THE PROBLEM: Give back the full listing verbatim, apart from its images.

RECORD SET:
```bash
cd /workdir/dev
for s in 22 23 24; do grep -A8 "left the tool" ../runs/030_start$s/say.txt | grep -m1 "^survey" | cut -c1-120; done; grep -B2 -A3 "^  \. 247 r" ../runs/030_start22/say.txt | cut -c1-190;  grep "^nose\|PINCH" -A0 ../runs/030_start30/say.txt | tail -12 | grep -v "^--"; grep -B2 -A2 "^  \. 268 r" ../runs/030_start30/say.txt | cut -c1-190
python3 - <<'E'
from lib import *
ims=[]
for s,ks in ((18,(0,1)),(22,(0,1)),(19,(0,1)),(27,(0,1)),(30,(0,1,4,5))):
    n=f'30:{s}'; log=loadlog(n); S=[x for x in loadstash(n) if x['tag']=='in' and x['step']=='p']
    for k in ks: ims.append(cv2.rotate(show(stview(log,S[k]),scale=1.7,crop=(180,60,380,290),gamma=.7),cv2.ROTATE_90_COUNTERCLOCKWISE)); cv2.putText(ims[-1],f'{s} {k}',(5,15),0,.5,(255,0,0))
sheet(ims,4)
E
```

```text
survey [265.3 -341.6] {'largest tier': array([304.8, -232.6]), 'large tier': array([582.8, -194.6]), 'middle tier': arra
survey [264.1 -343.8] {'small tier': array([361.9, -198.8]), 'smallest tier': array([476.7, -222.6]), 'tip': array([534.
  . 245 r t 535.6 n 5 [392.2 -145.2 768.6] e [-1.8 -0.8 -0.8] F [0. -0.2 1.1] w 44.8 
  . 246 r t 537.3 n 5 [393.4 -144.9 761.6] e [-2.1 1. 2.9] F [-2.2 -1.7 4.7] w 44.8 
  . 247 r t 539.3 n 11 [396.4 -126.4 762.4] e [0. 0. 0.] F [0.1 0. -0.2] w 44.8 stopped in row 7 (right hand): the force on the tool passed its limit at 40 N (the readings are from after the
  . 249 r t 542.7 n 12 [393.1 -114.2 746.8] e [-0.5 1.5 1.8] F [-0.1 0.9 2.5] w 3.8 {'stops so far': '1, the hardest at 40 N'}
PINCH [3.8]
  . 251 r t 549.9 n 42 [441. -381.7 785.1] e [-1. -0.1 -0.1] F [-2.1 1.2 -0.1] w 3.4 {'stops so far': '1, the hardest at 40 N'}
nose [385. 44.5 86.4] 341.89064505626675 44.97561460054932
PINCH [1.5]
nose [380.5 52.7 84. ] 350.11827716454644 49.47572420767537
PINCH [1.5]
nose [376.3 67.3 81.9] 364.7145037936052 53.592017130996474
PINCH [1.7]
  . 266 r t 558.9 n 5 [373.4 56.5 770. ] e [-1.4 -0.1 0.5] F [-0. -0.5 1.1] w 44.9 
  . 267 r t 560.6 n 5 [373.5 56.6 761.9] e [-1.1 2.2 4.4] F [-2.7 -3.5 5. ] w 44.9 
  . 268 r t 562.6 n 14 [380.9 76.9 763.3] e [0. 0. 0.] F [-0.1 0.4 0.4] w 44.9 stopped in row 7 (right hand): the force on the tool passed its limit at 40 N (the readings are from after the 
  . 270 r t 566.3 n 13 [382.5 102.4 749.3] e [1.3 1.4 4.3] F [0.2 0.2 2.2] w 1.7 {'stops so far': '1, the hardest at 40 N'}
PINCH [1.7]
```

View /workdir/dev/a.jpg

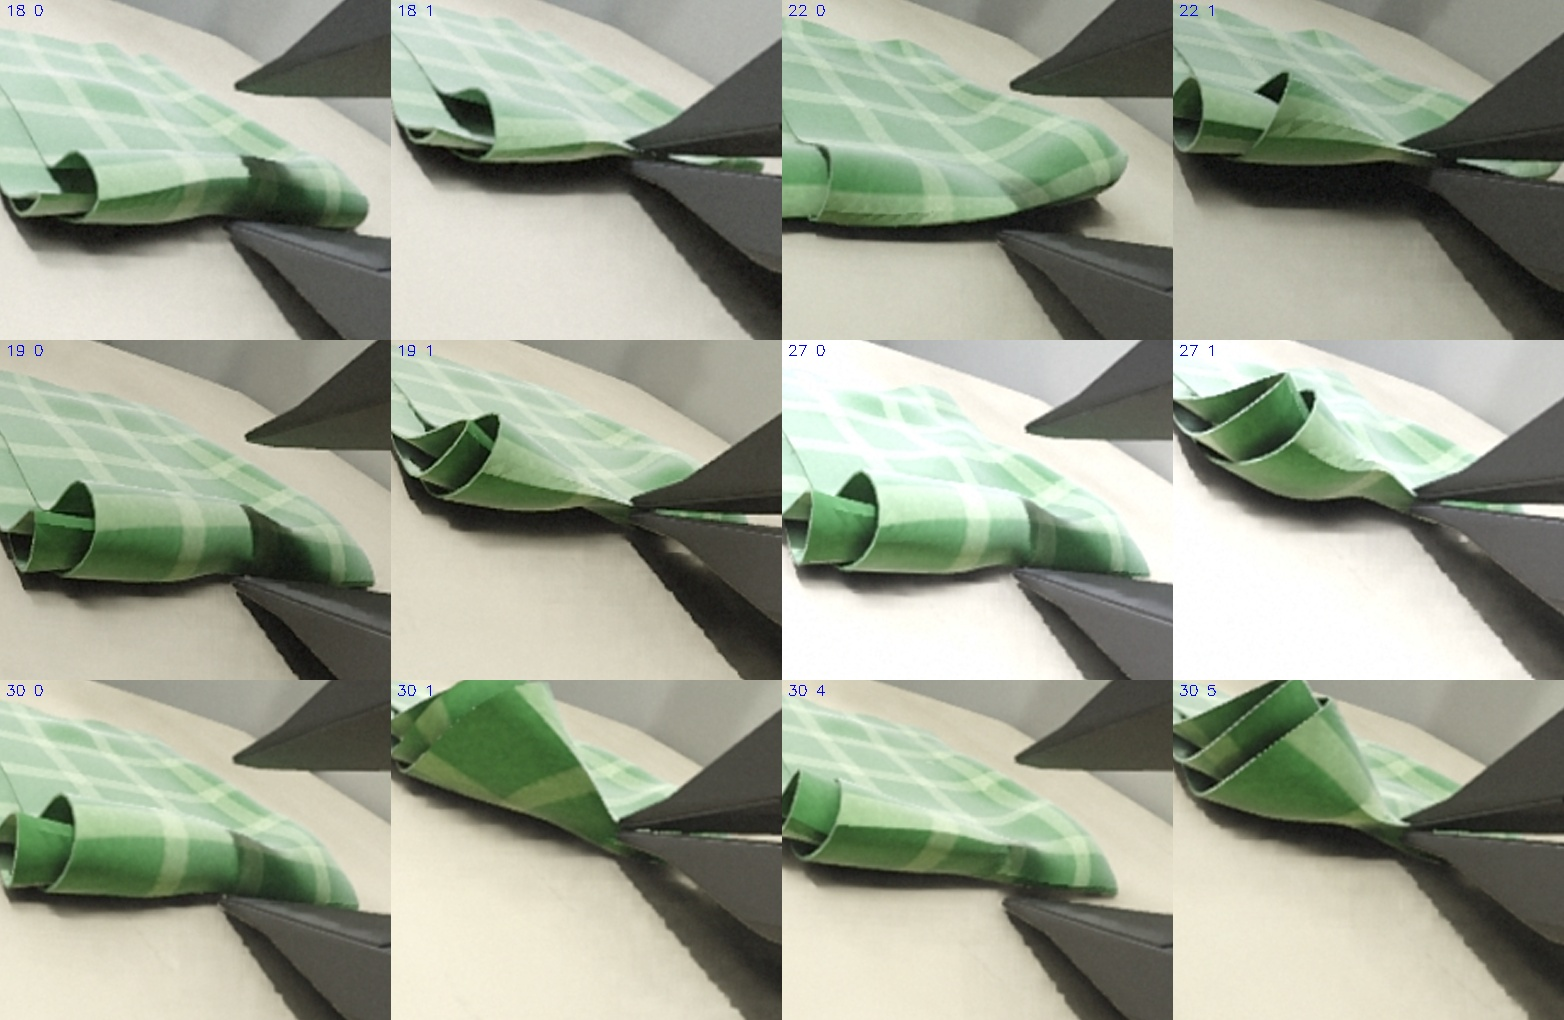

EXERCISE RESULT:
```bash
cd /workdir/dev
for s in 22 23 24; do grep -A8 "left the tool" ../runs/030_start$s/say.txt | grep -m1 "^survey" | cut -c1-120; done; grep -B2 -A3 "^  \. 247 r" ../runs/030_start22/say.txt | cut -c1-190;  grep "^nose\|PINCH" -A0 ../runs/030_start30/say.txt | tail -12 | grep -v "^--"; grep -B2 -A2 "^  \. 268 r" ../runs/030_start30/say.txt | cut -c1-190
python3 - <<'E'
from lib import *
ims=[]
for s,ks in ((18,(0,1)),(22,(0,1)),(19,(0,1)),(27,(0,1)),(30,(0,1,4,5))):
    n=f'30:{s}'; log=loadlog(n); S=[x for x in loadstash(n) if x['tag']=='in' and x['step']=='p']
    for k in ks: ims.append(cv2.rotate(show(stview(log,S[k]),scale=1.7,crop=(180,60,380,290),gamma=.7),cv2.ROTATE_90_COUNTERCLOCKWISE)); cv2.putText(ims[-1],f'{s} {k}',(5,15),0,.5,(255,0,0))
sheet(ims,4)
E
```

```text
survey [265.3 -341.6] {'largest tier': array([304.8, -232.6]), 'large tier': array([582.8, -194.6]), 'middle tier': arra
survey [264.1 -343.8] {'small tier': array([361.9, -198.8]), 'smallest tier': array([476.7, -222.6]), 'tip': array([534.
  . 245 r t 535.6 n 5 [392.2 -145.2 768.6] e [-1.8 -0.8 -0.8] F [0. -0.2 1.1] w 44.8 
  . 246 r t 537.3 n 5 [393.4 -144.9 761.6] e [-2.1 1. 2.9] F [-2.2 -1.7 4.7] w 44.8 
  . 247 r t 539.3 n 11 [396.4 -126.4 762.4] e [0. 0. 0.] F [0.1 0. -0.2] w 44.8 stopped in row 7 (right hand): the force on the tool passed its limit at 40 N (the readings are from after the
  . 249 r t 542.7 n 12 [393.1 -114.2 746.8] e [-0.5 1.5 1.8] F [-0.1 0.9 2.5] w 3.8 {'stops so far': '1, the hardest at 40 N'}
PINCH [3.8]
  . 251 r t 549.9 n 42 [441. -381.7 785.1] e [-1. -0.1 -0.1] F [-2.1 1.2 -0.1] w 3.4 {'stops so far': '1, the hardest at 40 N'}
nose [385. 44.5 86.4] 341.89064505626675 44.97561460054932
PINCH [1.5]
nose [380.5 52.7 84. ] 350.11827716454644 49.47572420767537
PINCH [1.5]
nose [376.3 67.3 81.9] 364.7145037936052 53.592017130996474
PINCH [1.7]
  . 266 r t 558.9 n 5 [373.4 56.5 770. ] e [-1.4 -0.1 0.5] F [-0. -0.5 1.1] w 44.9 
  . 267 r t 560.6 n 5 [373.5 56.6 761.9] e [-1.1 2.2 4.4] F [-2.7 -3.5 5. ] w 44.9 
  . 268 r t 562.6 n 14 [380.9 76.9 763.3] e [0. 0. 0.] F [-0.1 0.4 0.4] w 44.9 stopped in row 7 (right hand): the force on the tool passed its limit at 40 N (the readings are from after the 
  . 270 r t 566.3 n 13 [382.5 102.4 749.3] e [1.3 1.4 4.3] F [0.2 0.2 2.2] w 1.7 {'stops so far': '1, the hardest at 40 N'}
PINCH [1.7]
```

View /workdir/dev/a.jpg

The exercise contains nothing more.